Я прошел наискосок через двор и тихо, тоскливо подошел к воротам. Никого не было. Я поглядел на противоположную сторону улицы, и там было пусто, Я заглянул в подъезд, и так дико и сыро пахнуло псиной и мочой, что хотелось взвыть.
Я медленно пошел вдоль дома, близко держась стены. Я просто вышел подышать воздухом, что, уже разве нельзя дышать воздухом? Это был мой моцион. Я остановился у афиши, искоса поглядел направо и налево. Никого. Тогда я дошел до угла, заглянул в Глазовский переулок. Пусто. Потом вернулся и дошел до Арбата и поглядел на тот угол у Гастронома. Там стоял один, он взглянул на меня через улицу и отвернулся.
Иду и бессмысленно разглядываю витрины. В аптеке на углу Веснина грустные резиновые груши для веселья, гарнированные холодным никелем хирургического инструмента. Потом „Часы", миллион циферблатов, показывают одно и то же время. И вот уже лезут в глаза мясные муляжи „Диетического", а за ним мигает неон.
И вдруг я увидел, что иду навстречу самому себе. В сером реглане, заячьей ушанке, резко освещенный зеленым светом, я стоял перед длинным и ярким уличным зеркалом парикмахерской, в витрине которой торчала на тонкой подставке капризная, лукавая головка с огненнокрашенным хной перманентом, и над ней зазывной плакатик: „Шестимесячная завивка с двухмесячной гарантией".

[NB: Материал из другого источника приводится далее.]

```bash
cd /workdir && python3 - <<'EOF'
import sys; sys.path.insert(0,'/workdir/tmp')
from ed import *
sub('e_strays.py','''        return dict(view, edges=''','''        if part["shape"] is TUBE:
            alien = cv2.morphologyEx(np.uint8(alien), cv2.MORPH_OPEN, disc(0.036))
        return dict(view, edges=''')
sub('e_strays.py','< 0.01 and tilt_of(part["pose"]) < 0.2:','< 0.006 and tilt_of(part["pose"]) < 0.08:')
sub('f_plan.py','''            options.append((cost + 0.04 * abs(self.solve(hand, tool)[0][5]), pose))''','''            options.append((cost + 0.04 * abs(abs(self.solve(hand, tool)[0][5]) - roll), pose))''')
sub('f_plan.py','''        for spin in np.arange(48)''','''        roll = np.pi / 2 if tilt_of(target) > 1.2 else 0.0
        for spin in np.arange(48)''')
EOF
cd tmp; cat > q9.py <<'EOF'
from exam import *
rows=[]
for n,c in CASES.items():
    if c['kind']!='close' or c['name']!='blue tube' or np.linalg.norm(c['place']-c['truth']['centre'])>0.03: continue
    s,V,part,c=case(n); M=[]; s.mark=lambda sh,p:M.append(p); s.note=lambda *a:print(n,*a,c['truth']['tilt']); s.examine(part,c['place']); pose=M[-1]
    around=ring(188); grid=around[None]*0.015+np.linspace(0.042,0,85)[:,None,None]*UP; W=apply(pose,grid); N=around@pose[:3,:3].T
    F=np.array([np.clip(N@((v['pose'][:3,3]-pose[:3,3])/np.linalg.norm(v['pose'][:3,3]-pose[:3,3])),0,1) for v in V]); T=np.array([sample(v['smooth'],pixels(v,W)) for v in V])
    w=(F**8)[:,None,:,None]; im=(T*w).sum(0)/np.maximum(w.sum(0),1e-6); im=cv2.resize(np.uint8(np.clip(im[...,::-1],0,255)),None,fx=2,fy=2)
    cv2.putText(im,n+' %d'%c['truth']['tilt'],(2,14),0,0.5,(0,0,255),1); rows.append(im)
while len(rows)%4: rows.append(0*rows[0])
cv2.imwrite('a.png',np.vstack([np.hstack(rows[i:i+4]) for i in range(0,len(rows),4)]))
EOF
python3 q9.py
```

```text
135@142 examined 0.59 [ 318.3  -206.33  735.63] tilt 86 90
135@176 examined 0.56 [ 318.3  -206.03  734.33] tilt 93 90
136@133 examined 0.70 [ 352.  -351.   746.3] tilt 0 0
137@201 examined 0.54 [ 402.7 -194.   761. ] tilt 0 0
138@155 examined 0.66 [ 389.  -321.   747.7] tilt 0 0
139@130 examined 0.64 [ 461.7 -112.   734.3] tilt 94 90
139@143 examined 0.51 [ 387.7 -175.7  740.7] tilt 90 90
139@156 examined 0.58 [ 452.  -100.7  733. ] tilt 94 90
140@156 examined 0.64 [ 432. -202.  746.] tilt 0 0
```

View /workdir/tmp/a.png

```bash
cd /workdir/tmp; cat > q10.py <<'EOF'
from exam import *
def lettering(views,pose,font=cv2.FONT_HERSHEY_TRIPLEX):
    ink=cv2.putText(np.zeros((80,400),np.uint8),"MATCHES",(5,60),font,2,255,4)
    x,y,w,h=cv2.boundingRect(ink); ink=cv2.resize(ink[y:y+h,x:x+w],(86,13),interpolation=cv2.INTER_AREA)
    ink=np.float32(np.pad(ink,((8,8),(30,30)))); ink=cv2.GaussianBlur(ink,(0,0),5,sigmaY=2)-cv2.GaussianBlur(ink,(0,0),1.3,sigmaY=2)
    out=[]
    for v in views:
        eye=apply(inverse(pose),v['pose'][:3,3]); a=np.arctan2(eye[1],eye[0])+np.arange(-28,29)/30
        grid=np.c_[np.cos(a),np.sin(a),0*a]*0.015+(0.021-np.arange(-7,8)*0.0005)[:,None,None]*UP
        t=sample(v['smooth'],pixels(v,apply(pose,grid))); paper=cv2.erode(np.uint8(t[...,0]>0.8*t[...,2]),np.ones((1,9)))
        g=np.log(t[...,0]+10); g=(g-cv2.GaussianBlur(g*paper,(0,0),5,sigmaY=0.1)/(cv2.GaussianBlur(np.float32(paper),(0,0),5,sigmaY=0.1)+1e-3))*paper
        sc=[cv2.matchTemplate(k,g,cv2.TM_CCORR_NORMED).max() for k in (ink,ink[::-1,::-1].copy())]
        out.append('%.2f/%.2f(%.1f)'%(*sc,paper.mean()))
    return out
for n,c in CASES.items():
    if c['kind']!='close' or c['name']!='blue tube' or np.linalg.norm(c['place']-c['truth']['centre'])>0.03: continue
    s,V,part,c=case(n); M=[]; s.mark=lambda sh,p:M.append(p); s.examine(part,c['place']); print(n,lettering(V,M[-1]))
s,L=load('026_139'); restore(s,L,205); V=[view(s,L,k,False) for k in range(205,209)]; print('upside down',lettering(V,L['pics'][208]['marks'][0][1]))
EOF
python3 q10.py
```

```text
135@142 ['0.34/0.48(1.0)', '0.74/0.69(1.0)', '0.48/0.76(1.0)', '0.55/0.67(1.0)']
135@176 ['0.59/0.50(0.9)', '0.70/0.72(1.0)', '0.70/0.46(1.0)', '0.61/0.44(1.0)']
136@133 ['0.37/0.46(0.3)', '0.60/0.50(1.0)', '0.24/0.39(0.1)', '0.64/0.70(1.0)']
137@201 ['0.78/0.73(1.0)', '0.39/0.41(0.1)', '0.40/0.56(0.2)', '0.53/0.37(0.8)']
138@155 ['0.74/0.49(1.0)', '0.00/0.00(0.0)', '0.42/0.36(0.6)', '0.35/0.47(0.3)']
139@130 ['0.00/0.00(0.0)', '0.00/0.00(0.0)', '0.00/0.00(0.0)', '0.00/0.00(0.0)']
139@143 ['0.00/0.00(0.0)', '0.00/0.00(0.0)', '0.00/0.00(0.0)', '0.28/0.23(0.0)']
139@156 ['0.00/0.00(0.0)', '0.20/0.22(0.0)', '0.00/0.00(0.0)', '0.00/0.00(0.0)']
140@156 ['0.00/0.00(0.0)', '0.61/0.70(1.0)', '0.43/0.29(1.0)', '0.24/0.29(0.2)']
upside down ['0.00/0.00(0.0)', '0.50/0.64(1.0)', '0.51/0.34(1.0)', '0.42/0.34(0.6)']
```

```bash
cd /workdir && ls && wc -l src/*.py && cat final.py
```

Я бессознательно вошел в теплый, наодеколоненный, приятно памятный с детства мир цирюльни. Очереди не было. Грустный длинноносый парикмахер вяло взбил мыльную пену, так же вяло намылил щеки, поглядел на меня в зеркало с одной и с другой стороны и, высунув кончик языка, быстро побрил и вяло помахал салфеткой. Девочка-подмастерье грустно глядела в окошко на улицу и сказала: „Ой, сколько небритых ходит…"
У „Строчевышитых изделий" перехожу через улицу к „Комиссионному". На черном бархате одиноко маялась туфелька и рядом белая бурка, будто парочка убежала, случайно оставив в витрине как вещественное доказательство поношенную обувь. Потом оранжевый, светящийся аквариум „Зоомагазина", золотые рыбки, сонно запутавшиеся в красивых водорослях.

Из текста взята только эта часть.